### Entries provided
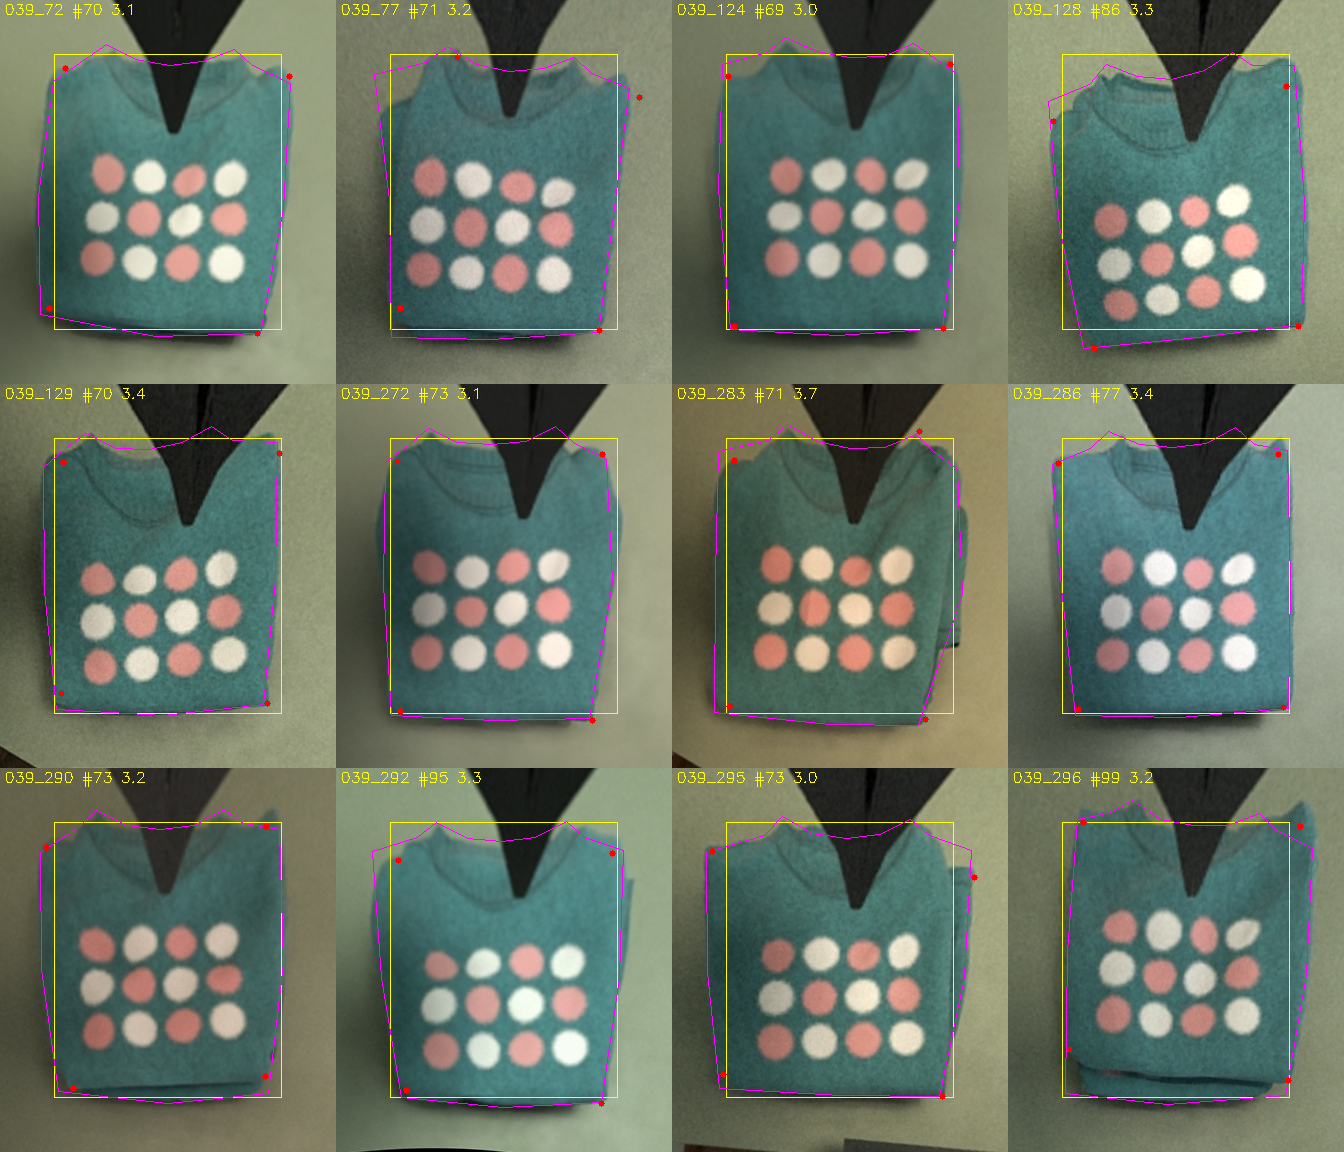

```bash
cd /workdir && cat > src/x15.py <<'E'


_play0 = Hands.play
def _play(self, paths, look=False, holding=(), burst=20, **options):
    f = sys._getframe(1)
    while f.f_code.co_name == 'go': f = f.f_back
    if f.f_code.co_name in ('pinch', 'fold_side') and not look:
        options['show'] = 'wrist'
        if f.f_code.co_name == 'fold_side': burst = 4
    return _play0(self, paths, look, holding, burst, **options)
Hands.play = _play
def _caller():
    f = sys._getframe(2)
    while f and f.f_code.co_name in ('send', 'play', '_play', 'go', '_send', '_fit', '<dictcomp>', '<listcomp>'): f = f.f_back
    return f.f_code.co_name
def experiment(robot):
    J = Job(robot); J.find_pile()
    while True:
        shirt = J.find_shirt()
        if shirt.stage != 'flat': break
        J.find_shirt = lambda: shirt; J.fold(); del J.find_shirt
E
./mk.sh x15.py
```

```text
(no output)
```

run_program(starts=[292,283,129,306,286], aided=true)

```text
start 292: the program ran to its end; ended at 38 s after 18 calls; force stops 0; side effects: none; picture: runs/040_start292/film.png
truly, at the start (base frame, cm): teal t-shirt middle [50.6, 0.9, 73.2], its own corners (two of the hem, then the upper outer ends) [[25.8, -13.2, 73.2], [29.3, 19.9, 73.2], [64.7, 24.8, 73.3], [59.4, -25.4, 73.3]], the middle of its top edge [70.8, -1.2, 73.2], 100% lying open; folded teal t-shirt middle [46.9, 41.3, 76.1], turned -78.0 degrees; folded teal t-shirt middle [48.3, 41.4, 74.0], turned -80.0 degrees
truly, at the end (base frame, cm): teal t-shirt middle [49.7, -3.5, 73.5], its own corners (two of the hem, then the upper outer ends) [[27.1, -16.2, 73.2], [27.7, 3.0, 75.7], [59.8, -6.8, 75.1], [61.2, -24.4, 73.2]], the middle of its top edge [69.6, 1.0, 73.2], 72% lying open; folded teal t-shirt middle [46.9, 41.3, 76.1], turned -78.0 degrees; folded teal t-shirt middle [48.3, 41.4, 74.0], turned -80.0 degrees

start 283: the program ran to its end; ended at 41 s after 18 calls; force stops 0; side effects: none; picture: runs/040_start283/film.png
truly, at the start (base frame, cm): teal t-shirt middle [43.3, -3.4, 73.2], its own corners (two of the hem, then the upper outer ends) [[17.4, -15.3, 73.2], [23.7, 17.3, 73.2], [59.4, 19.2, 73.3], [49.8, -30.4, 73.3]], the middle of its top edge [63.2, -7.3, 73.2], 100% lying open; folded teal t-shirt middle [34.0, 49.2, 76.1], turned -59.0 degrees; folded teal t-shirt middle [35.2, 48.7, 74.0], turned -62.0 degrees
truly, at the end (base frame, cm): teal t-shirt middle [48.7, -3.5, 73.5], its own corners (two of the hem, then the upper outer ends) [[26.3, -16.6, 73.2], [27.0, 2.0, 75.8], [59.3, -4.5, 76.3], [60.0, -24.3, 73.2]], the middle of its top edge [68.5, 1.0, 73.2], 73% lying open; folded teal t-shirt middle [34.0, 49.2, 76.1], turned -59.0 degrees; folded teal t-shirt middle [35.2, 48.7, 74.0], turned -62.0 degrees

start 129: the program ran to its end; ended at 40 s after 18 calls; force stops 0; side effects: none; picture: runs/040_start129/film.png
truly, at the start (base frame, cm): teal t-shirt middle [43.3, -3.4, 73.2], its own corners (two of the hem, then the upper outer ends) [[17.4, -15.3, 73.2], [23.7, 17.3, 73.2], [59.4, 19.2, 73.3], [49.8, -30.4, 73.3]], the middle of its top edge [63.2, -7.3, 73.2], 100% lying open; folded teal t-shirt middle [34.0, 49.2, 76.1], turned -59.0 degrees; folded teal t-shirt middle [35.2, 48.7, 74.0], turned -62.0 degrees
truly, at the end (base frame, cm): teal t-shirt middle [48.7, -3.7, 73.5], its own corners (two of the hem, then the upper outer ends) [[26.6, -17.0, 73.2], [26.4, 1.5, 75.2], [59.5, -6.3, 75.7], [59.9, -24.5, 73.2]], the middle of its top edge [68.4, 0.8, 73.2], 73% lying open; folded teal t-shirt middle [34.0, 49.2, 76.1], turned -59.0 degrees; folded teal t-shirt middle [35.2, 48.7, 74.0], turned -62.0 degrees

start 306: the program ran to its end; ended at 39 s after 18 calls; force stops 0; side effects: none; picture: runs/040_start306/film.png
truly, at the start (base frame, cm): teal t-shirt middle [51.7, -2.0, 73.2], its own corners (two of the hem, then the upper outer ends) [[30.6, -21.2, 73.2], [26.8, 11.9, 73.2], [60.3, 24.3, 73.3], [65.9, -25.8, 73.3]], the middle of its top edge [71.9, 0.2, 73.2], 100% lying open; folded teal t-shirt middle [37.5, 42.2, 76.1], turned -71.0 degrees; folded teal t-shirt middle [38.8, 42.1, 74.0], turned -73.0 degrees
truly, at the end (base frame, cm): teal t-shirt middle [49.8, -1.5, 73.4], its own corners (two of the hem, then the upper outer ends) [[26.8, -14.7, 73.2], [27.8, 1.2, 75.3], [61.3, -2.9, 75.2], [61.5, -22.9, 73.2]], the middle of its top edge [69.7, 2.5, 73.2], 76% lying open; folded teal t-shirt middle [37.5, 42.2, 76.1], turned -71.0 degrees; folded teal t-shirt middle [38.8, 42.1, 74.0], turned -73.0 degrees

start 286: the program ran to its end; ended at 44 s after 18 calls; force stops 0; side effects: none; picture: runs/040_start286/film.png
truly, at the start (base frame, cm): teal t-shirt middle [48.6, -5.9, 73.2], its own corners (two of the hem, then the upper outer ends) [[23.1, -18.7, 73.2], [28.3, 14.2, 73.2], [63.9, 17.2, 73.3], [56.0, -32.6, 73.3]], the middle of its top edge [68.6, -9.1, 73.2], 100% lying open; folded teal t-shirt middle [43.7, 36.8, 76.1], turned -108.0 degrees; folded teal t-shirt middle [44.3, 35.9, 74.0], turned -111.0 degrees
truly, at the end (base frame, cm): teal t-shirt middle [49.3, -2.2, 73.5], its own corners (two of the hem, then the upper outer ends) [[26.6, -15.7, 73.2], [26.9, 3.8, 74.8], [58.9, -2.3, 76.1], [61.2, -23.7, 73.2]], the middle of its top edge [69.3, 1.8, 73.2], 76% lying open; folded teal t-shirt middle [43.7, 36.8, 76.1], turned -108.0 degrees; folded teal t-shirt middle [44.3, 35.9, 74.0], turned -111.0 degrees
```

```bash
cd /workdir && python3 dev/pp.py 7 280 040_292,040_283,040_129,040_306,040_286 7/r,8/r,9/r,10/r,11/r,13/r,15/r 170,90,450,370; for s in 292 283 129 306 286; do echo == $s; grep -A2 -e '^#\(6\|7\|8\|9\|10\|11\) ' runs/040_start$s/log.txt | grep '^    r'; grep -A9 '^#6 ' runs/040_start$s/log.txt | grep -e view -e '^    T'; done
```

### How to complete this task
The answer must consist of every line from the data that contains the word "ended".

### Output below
start 292: the program ran to its end; ended at 38 s after 18 calls; force stops 0; side effects: none; picture: runs/040_start292/film.png
start 283: the program ran to its end; ended at 41 s after 18 calls; force stops 0; side effects: none; picture: runs/040_start283/film.png
start 129: the program ran to its end; ended at 40 s after 18 calls; force stops 0; side effects: none; picture: runs/040_start129/film.png
start 306: the program ran to its end; ended at 39 s after 18 calls; force stops 0; side effects: none; picture: runs/040_start306/film.png
start 286: the program ran to its end; ended at 44 s after 18 calls; force stops 0; side effects: none; picture: runs/040_start286/film.png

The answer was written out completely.